Recueil Confcap – situation #77 : Le mépris du concubinage de la personne protégée

Auteur : Gilles Raoul-Cormeil, Université de Caen Normandie, Faculté de droit

Contexte de description : Consultation au terme d’un colloque sur la vie privée des majeurs protégés, à la Faculté de droit de Caen le 7 avril 2017, par Mathilde Pommier (Nom d’emprunt), membre d’une association normande de patients.

Résumé : Le concubin d’une personne protégée ne parvient pas à obtenir de son tuteur, ni de l’EHPAD dans laquelle elle réside, l’attention nécessaire pour la recevoir chez lui, aussi longtemps que le couple le souhaite.

***

À la suite d’un accident de la circulation routière, Gilberte Fleury (Nom d’emprunt) a besoin d’être accompagnée dans les actes importants de sa vie civile. Un juge des tutelles a donc ouvert à son avantage une mesure de curatelle renforcée qui est transformée en tutelle en 2015. Gilberte Fleury vit maintenant en EHPAD. Elle n’a pas de famille, à l’exception de Tancrède Pommier (Nom d’emprunt), un sexagénaire veuf et de la sœur de ce dernier Mathilde Pommier.

Gilberte Fleury et Tancrède Pommier ont vécu près de 10 ans en concubinage dans la maison dont il est propriétaire. Mathilde, la sœur de Tancrède Pommier, raconte qu’elle les recevait tous les deux, régulièrement pour le déjeuner dominical.

Tancrède Pommier souhaiterait reprendre cette vie commune. Pour le moins, il souhaiterait passer avec elle tous ses dimanches et deux jours de la semaine. Gilberte Fleury a le visage fermé (Par la maladie ? La nature de l’entretien ?) ; elle est peu expressive ; elle dit toutefois son consentement à ce projet. On perçoit qu’elle ne comprend pas les réserves d’attention qu’elle suscite.

Le tuteur s’oppose à ce concubinage ; le médecin coordonateur de l’EHPAD refuse aussi cette vie commune, au motif que Gilberte Fleury est perturbée et fatiguée quand elle rentre à la résidence lorsqu’elle a passé l’après-midi avec Tancrède Pommier. L’entretien laisse une fâcheuse impression de non-dit, comme si le motif de cette vie commune était d’ordre sexuel et que l’état de santé de la personne protégée ne lui permettait plus de vivre avec Tancrède Pommier intensément cette relation.

Tancrède Pommier ne comprend pas le refus du tuteur. Il regrette de ne pas avoir épousé Gilberte Fleury mais à l’époque où ils vivaient ensemble elle ne supportait pas son fils Jean-Paul Pommier qui souffrait d’un handicap physique et mental. La cohabitation était parfois conflictuelle.

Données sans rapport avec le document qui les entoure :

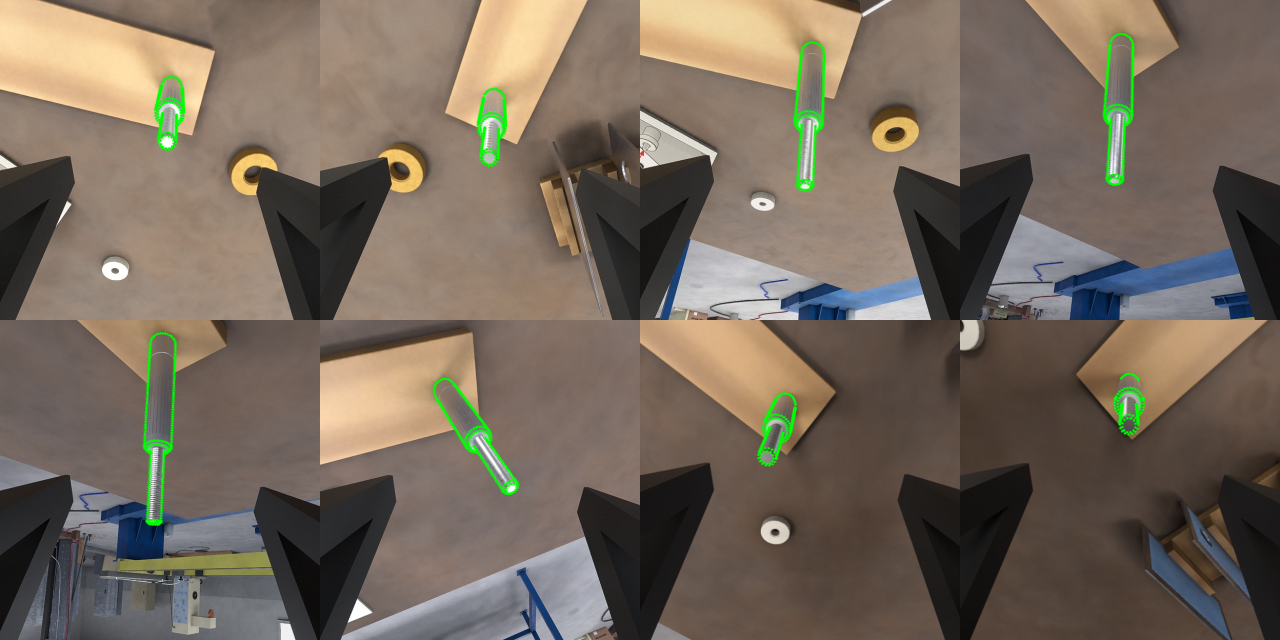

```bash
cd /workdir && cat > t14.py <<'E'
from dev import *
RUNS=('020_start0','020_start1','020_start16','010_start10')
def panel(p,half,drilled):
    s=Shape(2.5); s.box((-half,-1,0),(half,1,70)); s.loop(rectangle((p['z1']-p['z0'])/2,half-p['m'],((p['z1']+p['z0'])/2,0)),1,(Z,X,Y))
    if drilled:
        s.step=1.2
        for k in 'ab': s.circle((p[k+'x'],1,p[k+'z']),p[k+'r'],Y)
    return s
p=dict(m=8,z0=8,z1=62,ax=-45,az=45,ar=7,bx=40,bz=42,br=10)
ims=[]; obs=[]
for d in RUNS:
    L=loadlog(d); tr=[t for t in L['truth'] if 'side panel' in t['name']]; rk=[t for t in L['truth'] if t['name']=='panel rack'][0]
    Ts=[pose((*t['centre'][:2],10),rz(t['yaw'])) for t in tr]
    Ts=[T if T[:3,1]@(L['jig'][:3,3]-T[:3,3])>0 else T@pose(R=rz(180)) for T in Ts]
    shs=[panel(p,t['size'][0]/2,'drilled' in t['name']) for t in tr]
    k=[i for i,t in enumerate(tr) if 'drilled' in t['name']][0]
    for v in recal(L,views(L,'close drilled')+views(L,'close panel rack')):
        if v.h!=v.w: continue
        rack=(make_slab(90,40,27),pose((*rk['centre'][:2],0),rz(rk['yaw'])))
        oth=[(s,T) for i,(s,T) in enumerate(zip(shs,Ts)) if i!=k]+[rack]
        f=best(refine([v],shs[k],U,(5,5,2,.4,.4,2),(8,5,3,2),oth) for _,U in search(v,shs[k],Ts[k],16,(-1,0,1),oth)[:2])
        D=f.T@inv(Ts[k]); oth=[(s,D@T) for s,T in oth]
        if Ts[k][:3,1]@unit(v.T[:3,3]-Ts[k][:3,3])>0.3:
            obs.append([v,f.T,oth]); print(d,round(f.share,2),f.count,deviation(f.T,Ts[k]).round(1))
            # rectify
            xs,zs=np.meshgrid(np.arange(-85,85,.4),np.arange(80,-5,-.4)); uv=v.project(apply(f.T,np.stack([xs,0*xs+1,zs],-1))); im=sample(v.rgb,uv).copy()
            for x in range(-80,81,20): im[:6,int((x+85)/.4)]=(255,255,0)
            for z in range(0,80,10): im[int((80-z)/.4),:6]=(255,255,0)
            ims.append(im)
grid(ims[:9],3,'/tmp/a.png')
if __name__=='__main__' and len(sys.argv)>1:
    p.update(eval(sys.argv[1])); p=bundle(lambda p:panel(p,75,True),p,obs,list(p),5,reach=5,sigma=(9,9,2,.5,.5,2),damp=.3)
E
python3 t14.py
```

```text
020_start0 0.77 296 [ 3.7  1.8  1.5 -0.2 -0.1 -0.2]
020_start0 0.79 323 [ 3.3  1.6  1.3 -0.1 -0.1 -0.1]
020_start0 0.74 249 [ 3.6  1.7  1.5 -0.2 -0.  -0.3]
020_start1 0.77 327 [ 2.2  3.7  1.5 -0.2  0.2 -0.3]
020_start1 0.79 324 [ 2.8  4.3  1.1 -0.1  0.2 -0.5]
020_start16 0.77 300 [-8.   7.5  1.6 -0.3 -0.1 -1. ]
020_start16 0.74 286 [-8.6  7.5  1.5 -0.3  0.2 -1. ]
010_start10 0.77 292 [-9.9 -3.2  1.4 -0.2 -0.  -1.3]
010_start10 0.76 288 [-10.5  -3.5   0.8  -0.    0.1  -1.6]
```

Tancrède Pommier a le caractère sanguin et son attitude colérique a été contreproductive ; elle a conduit le tuteur à se montrer ferme à son égard et à soutenir devant lui qu’il n’avait ni qualité, ni compétence pour défendre les intérêts de Gilberte Fleury. En clair, le tuteur a soutenu que Tancrède Pommier n’était pas un membre de la famille de Gilberte Fleury.

La sœur de Tancrède Pommier souhaiterait que son frère et son amie retrouvent une écoute après du juge des tutelles et du mandataire judiciaire à la protection des majeurs en charge de la situation de Gilberte Fleury pour renouer une vie de couple.

La consultation a suscité un questionnement et des conseils.

Questionnements et pistes d’analyse suscités par la situation :

Comment séparer le bon grain de l’ivraie ? Comment distinguer le vrai du faux ? Est-ce le concubin qui abuse de sa compagne et la laisse dans un état physique d’épuisement après leur rencontre ? Ou bien est-ce le tuteur et les cadres de l’EHPAD qui sanctionnent le comportement colérique du concubin en lui interdisant de recevoir à son domicile sa compagne quand elle le souhaite ? Toute la difficulté est de déjouer les influences toxiques et les abus de pouvoir.

En droit, ce cas pose d’abord le problème de la reconnaissance de la situation familiale aux tiers (administration judiciaire, bailleurs sociaux, EHPAD…) et de l’opposabilité au tuteur du concubinage. Il interroge ensuite l’article 459-2 du Code civil et le choix de l’entourage familial, ainsi que du lieu de vie lorsqu’ils sont imposés sur le fondement du respect de « l’intérêt » dit « supérieur de la personne protégée ». Enfin, de manière générale, ce cas éprouve le respect de l’autonomie et de la volonté de la personne protégée et la garantie de ses droits fondamentaux, pourtant promus par l’article 415 du Code civil en début du titre XI du Livre premier du Code civil.

Recommandations :

La consultation s’est achevée sur des conseils d’ordre méthodologique et juridiques.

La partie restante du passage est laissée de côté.